The Supreme Court case will not be ruled on if the practice is voluntary or generic. The opinion of the former Viking kicker is the same. “High school coaches should never lead prayers.” Too many liberal left-wing politicians, media, and faithless citizens continue their tacit drive to universal atheism. Who knows, the Pledge of Allegiance could be the next thing.

The country’s founding believers and subsequent generations held firm to the belief that “in God we believe”. It seems that the more we stray from this principle, the more we become uncivilized. Minnesota nice? It’s hard to find Minnesotans in Minneapolis, the home of the Vikings. There, day and night violence is the new normal. Perhaps it’s the right time to have more faith and a more Protestant work ethic. That would require a conscience, and discipline that are not readily appealing to many people today.

But then, the playbooks of today aren’t working. So what do you have to lose by trying something else? It would require leadership of a different type than the ones in charge today.

John D. Smith, Stillwater

The Bill of Rights was established to ensure that the Constitution protected the rights of citizens against the government’s dictates. Its first clause, which prohibited any laws “respecting the establishment of religion”, demonstrates how important it was for the founders to ensure that we are not subject to government dictates about what religious tenets “correct.”

Public employees who try to use their position for their religious beliefs can cause problems. Kennedy did this when he was a high school football coach in Seattle. After each game, Kennedy began to pray at the 50-yard mark. He would then pray loudly if any students were present. He said that he did it to make his students better. Kennedy v. Bremerton school district, currently before the Supreme Court is a case in which the First Amendment’s establishment clause conflicts with Kennedy’s free exercise of religion rights and free speech rights.

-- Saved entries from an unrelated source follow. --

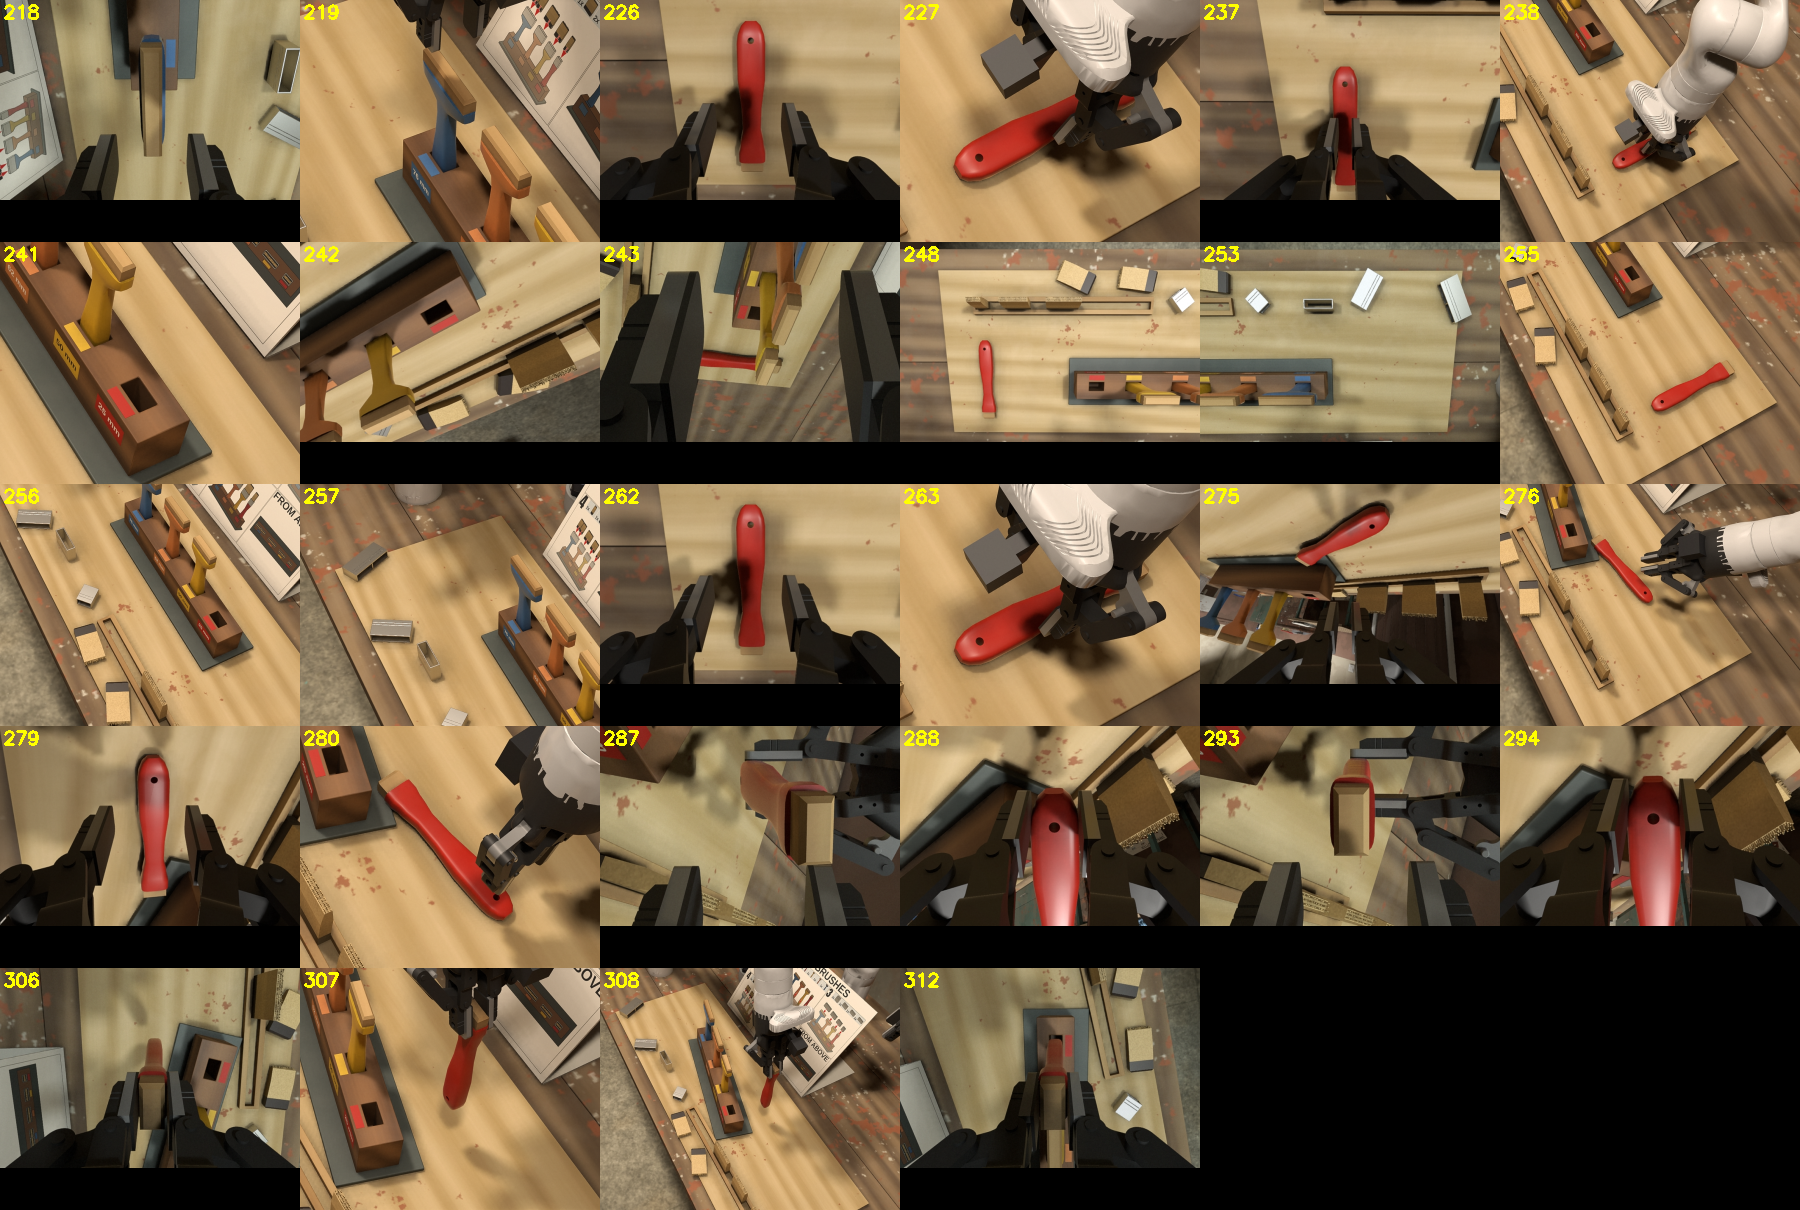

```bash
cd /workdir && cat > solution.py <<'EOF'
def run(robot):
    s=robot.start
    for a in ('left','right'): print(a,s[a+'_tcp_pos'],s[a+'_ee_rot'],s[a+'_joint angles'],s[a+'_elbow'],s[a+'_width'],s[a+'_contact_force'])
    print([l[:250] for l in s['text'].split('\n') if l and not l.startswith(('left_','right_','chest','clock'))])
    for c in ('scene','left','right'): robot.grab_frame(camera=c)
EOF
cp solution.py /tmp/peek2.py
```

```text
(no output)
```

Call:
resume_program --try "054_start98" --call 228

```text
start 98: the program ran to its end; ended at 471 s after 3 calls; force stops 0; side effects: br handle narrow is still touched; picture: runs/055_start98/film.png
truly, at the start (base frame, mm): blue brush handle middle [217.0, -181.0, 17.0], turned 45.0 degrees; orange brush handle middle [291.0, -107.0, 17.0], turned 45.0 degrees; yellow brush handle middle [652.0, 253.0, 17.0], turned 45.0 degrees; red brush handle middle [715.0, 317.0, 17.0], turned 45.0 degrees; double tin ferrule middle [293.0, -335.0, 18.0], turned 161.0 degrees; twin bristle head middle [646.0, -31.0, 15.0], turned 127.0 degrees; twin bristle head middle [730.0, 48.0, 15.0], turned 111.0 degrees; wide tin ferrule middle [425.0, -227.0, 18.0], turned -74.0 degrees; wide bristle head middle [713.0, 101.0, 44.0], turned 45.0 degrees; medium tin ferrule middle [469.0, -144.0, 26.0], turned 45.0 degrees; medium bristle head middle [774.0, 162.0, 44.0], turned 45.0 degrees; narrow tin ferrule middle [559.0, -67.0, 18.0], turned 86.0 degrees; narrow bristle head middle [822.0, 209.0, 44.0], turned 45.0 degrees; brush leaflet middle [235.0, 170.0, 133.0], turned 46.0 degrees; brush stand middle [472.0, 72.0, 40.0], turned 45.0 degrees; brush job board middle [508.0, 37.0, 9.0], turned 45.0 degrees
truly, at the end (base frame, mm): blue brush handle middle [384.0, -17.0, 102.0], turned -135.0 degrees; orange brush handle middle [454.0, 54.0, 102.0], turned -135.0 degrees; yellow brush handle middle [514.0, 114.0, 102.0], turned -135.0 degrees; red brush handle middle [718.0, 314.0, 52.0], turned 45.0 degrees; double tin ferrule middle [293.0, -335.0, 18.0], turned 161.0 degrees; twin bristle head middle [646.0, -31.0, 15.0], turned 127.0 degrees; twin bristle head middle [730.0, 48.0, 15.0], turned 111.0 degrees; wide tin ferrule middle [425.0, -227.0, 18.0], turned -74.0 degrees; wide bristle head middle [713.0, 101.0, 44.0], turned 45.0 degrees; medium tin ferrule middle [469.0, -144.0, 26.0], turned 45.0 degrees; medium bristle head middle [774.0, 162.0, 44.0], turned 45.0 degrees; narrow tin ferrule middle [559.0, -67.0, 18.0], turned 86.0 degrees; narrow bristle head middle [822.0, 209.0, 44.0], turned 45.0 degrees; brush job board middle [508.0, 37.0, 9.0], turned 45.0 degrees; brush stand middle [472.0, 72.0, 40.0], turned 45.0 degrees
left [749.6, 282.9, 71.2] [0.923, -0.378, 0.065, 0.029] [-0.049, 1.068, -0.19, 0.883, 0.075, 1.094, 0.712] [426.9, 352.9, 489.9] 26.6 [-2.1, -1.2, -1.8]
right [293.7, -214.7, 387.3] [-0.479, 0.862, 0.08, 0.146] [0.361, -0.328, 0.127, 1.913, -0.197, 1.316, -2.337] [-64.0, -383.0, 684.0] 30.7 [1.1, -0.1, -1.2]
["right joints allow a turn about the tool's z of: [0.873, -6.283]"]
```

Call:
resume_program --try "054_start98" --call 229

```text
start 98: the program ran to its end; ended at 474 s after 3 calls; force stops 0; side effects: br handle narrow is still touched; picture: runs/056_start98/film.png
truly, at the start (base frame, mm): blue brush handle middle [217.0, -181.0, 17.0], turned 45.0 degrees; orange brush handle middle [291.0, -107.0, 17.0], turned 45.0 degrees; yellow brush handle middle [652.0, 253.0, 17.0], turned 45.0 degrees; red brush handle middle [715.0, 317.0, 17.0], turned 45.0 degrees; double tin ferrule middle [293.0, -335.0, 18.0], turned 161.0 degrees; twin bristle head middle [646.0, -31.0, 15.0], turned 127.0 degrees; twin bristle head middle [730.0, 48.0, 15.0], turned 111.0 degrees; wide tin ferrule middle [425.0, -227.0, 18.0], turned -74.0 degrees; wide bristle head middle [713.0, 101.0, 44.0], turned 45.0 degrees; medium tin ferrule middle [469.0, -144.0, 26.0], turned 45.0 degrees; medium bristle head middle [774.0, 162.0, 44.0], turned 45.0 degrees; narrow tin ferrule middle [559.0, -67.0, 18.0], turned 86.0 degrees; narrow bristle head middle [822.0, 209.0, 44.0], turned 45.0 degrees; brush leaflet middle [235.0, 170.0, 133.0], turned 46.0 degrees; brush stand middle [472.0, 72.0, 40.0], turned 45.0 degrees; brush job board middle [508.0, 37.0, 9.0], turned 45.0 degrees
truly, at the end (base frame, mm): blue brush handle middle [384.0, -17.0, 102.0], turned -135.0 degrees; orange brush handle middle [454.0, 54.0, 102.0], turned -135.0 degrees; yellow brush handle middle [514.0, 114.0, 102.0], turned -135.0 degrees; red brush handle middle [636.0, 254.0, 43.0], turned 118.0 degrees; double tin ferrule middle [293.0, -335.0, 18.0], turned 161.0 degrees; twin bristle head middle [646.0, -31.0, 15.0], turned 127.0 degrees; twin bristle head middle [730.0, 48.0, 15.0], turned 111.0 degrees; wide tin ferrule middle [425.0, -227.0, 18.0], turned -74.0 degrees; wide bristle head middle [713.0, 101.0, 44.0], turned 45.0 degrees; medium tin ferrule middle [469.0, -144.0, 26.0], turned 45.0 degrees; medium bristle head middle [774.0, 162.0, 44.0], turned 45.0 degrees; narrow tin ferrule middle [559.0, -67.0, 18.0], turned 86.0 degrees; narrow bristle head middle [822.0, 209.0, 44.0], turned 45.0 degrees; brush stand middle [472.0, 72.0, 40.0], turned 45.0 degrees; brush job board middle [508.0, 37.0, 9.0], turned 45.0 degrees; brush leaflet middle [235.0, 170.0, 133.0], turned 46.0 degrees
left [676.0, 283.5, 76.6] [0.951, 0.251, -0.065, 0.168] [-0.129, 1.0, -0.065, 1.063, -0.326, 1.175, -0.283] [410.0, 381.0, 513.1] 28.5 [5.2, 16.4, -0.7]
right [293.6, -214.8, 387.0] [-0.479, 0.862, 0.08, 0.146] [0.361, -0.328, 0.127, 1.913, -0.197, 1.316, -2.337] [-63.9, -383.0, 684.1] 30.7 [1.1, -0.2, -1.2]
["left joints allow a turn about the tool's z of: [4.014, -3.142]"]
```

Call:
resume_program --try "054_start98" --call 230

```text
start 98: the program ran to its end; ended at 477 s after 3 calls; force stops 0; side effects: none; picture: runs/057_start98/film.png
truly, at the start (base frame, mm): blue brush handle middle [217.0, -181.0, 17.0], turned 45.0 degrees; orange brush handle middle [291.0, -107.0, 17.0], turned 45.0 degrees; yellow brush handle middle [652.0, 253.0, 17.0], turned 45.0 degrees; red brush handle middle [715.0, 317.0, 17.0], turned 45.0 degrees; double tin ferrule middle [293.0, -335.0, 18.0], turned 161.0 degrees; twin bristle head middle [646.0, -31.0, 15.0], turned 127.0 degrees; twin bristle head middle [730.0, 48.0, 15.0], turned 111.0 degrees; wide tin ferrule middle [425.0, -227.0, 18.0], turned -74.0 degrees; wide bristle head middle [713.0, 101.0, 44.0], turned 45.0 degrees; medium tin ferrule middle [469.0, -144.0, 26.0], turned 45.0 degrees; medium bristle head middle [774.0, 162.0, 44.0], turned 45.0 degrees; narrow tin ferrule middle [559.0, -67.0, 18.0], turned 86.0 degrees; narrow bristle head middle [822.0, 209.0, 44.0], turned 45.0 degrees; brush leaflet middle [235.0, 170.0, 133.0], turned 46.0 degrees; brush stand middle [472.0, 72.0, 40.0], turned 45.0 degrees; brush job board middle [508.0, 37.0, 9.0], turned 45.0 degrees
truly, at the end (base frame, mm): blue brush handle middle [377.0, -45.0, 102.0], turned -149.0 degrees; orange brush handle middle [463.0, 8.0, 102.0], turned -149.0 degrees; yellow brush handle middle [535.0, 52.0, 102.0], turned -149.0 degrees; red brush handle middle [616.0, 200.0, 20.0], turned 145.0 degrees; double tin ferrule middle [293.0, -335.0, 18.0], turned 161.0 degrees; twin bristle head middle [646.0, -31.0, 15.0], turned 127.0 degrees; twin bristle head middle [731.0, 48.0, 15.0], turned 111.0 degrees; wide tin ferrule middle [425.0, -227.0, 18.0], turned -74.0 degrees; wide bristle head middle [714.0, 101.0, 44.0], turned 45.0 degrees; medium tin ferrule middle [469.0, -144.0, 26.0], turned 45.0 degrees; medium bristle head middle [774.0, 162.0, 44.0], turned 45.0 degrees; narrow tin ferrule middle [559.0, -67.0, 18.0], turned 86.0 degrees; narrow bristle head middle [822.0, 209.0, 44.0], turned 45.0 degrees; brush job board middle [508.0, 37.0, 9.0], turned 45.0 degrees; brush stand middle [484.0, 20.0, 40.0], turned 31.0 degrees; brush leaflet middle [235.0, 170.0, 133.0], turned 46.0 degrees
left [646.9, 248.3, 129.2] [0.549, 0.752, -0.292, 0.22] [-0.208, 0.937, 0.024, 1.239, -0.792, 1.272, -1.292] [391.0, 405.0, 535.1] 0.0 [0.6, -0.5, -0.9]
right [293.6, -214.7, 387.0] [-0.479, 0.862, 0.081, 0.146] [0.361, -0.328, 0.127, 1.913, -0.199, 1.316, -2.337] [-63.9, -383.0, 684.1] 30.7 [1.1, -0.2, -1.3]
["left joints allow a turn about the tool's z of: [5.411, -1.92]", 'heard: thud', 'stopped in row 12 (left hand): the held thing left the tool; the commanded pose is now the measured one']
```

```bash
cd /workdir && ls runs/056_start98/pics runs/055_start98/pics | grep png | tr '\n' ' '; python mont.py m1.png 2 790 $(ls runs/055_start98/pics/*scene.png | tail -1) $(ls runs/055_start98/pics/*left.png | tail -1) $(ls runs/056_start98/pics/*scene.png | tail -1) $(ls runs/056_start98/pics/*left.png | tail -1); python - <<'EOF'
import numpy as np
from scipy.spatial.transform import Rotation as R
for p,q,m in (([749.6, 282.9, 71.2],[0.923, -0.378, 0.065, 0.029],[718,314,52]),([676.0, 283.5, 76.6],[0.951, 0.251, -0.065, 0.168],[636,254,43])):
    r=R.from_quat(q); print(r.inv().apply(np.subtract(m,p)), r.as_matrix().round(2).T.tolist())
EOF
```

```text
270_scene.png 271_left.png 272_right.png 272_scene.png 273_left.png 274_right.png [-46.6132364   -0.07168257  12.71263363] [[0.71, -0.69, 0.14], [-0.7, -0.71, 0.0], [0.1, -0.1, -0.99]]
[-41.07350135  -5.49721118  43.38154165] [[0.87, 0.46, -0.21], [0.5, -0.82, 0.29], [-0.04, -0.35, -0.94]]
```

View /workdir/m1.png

The establishment clause prohibits the government from coercing people to follow religious practices it does not like. Coercion goes beyond the government’s power to fine or arrest people. They may feel they must conform to the government’s demands to show patriotism or please their peers by adhering to a group behavior. In Lee v. Weisman, the former Justice Anthony Kennedy stated that government cannot use social pressures to enforce orthodoxy any more than it can use more direct methods.

Justice Kennedy pointed out that children are particularly vulnerable to psychological pressure. This is why the government must be careful not to inject religious persuasion in public school activities.

Kennedy, a former coach, agreed to restrictions on his freedom of religion expression when he accepted government employment at a public school. However, he is also requesting the right to be the focal point of attention at the 50-yard mark of a packed stadium. The court must not only consider the rights he claims, but also the rights of the students he was charged with to be free from religious coercion from government officials.